Use rubrics, and use them often.

Even you, Mr. Chips.

Whether you teach creative writing online, environmental science in a hybrid setting, or computer programming face-to-face, use rubrics.

Please.

For the students’ sake.

Everyone will tell you that grading will be easier and faster with a rubric. I don’t care about that, though it may be true.

Don’t get hung up on the rubric design (grid or checklist?) or the style (analytic or holistic?) or the point system (how many points does one deduct for misspelling Glasnost?) In fact, forget the point tally, even. Scrap all of that for now.

Students, especially online students, want more feedback. And you’re probably not giving them enough.

One of the highlights of DOTS is when a group of students joins us for Q&A with the faculty. Professors have the opportunity to ask real live students what it’s like, what it’s really like, to take college courses online. And they get (mostly) straight answers. This week, I listened to one student lament that none of her recent online instructors gave her feedback until the very end of term. None?

What?

Moral of the story: use rubrics in your online courses. Start now. Believe it or not, “A” students want to know what they can do to improve. “D” students want to know what they are doing well (did I get nothing right?). If you aren’t doing a good job at telling them what’s working and what’s not, let your rubric do the talking.

That said, rubrics aren’t meant to replace written and/or verbal feedback. On the contrary, if you are one of the instructors who already provides ample, personalized feedback to students, please use a rubric in addition to your written and verbal feedback.
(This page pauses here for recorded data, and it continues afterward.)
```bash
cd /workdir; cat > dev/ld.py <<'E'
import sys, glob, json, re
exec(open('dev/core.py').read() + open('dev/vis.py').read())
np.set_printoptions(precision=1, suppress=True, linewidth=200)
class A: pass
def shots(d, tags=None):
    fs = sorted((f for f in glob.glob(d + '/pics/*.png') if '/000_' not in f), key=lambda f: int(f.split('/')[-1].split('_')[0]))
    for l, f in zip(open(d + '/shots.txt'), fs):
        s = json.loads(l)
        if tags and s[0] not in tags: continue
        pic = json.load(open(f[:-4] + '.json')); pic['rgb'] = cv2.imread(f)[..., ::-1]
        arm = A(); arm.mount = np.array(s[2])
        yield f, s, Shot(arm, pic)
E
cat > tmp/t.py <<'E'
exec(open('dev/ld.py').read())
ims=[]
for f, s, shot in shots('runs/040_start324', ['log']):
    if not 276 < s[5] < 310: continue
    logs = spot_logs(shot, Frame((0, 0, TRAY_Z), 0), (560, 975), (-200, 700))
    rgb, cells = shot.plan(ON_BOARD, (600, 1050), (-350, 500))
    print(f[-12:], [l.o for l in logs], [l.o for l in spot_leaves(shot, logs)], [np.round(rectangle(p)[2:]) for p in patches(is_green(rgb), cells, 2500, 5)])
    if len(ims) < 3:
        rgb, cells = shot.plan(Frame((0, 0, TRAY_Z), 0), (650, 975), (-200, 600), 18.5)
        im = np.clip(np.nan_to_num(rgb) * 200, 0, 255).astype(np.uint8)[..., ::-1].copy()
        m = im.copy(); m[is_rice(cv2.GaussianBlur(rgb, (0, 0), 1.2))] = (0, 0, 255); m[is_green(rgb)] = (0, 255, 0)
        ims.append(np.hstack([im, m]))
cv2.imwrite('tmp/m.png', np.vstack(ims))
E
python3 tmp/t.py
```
That will not only keep your “human element” intact but also fill in any gaps that the rubric might not address.

I’ve heard a few groans when talking about this stuff. One professor, who shall remain nameless, responded to my prompt about rubrics with “Yeah, I use a rubric alright. It looks like this: [expletive] or not [expletive].” Funny, yes, but exactly my point!

Among other things, rubrics help instructors get clear on:

  1. the learning objectives for each assignment;
  2. how to classify above average, average, and below average work;
  3. what each student’s strengths and weaknesses are;
  4. what an entire class’s strengths and weaknesses are; and
  5. whether an assignment’s given instructions are clear or not.

What professor, in what field, should not be concerned with all of the above?

Perhaps you can come up with a wily response to that question—some kind of probe into what learning environments could, should, and/or shouldn’t be. But you, the instructor, can be as creative as you want to be when constructing a rubric. Go completely off the grid if you so desire. Include your students in the creation of the rubric! (Talk about a great way to encourage them to take ownership of their learning goals.) But no matter the approach you choose, prepare to spend some time designing and writing a rubric. Count on at least a few drafts and test drives. Use your learning objectives as your guide. Run your rubric by your instructional technology liaison. Check it against the “Rubric for Rubrics.” Eventually you will have a solid vehicle for feedback, and you’ll be able to drive that baby into the virtual sunset. With Mr. Chips.